RNRC4G sought a mobile space to allow their programs to reach young musicians outside the Portland Metro core. With Rosetta on the road, RNRC4G will be able to provide more after school programming, bringing their resources to areas underserved by the arts. Rosetta is a proof of concept for where the organization hopes to grow their program, and they have begun to seek funding toward a more ambitious mobile project that aims to retrofit a trailer into a performance space with a fold-down stage to further provide music in unconventional and underserved spaces. Named after Sister Rosetta Tharpe, the largely overlooked forebearer of rock and roll, Rosetta and future companions in a mobile fleet will provide a mechanism to elevate such voices in our youth. (Text, Molly Esteve)

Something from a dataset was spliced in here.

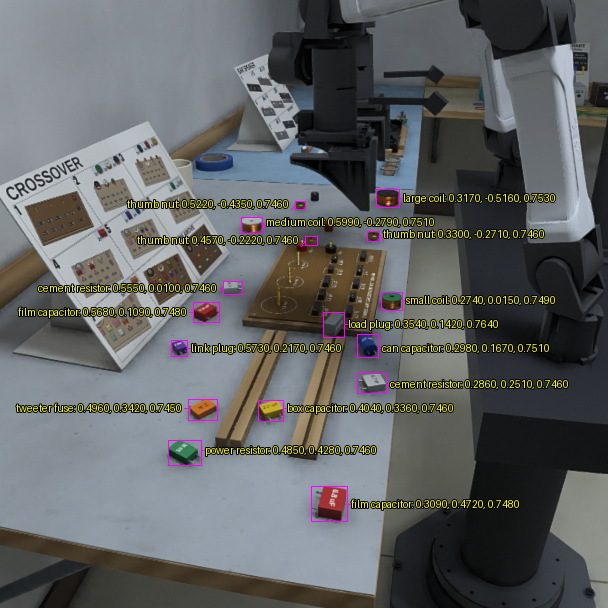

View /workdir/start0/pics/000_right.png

MAX Reuse Design Challenge
In addition to exploring things that move as part of its Mobile Placemaking / Mobile Urbanism initiatives, the CPID also considers public infrastructure and mobile unties when they stop moving. The MAX Reuse Design Challenge invited designers to participate in a strategic initiative to explore visions for the repurposing and reuse of retiring MAX cars to benefit communities in the Metro region. Our partners at the Bureau of Planning and Sustainability and TriMet recognize this as a wonderful opportunity to provide resources for our region while preventing these cars from ending up as waste or scrap. While the reuse of these cars may be approached from any angle, we hope that they will be rooted in an acknowledgement of Portland’s need to act quickly and creatively to address homelessness, climate change, income equality, housing insecurity, and racial inequity among other important social and environmental issues. Additionally, the COVID-19 pandemic has revealed significant gaps in our social and physical infrastructure to be able to adequately respond to emergency situations, and the protests against police brutality and in support of black lives have highlighted how safety in public space and access to resources is experienced very differently among BIPOC communities. These unprecedented events provided additional potential avenues worthy of exploration. The resulting work was displayed at the Oregon Rail Heritage Center, with the exhibit opening on August 25, 2020.

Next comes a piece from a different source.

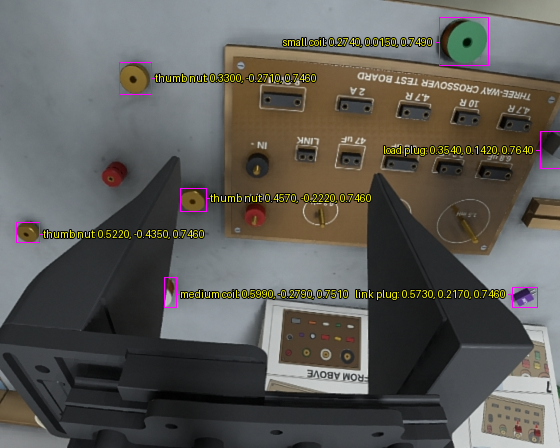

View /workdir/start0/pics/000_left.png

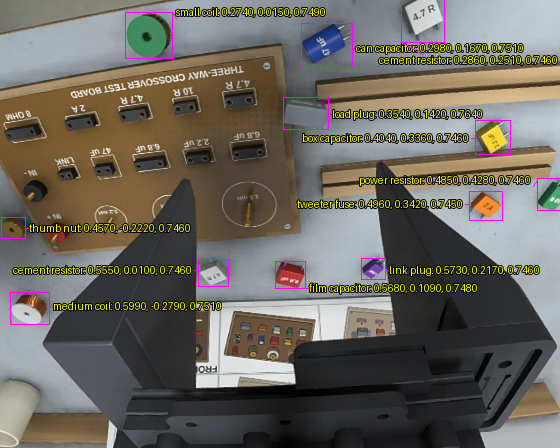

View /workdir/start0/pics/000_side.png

10 incredible designs were submitted from members of the local design community that we hope will advance the dialogue around new visions for addressing community need with an impactful resource that would otherwise go to waste. These designs will inform future work of this nature in our region for years to come. Already, the AfroVillage has received grant funding to pursue next steps on turning their project proposal into a stationary resource within Portland, and partners at the Bureau of Planning and Sustainability, TriMet, and the CPID are supporting these next steps. Let’s strive to make more of these visions a reality!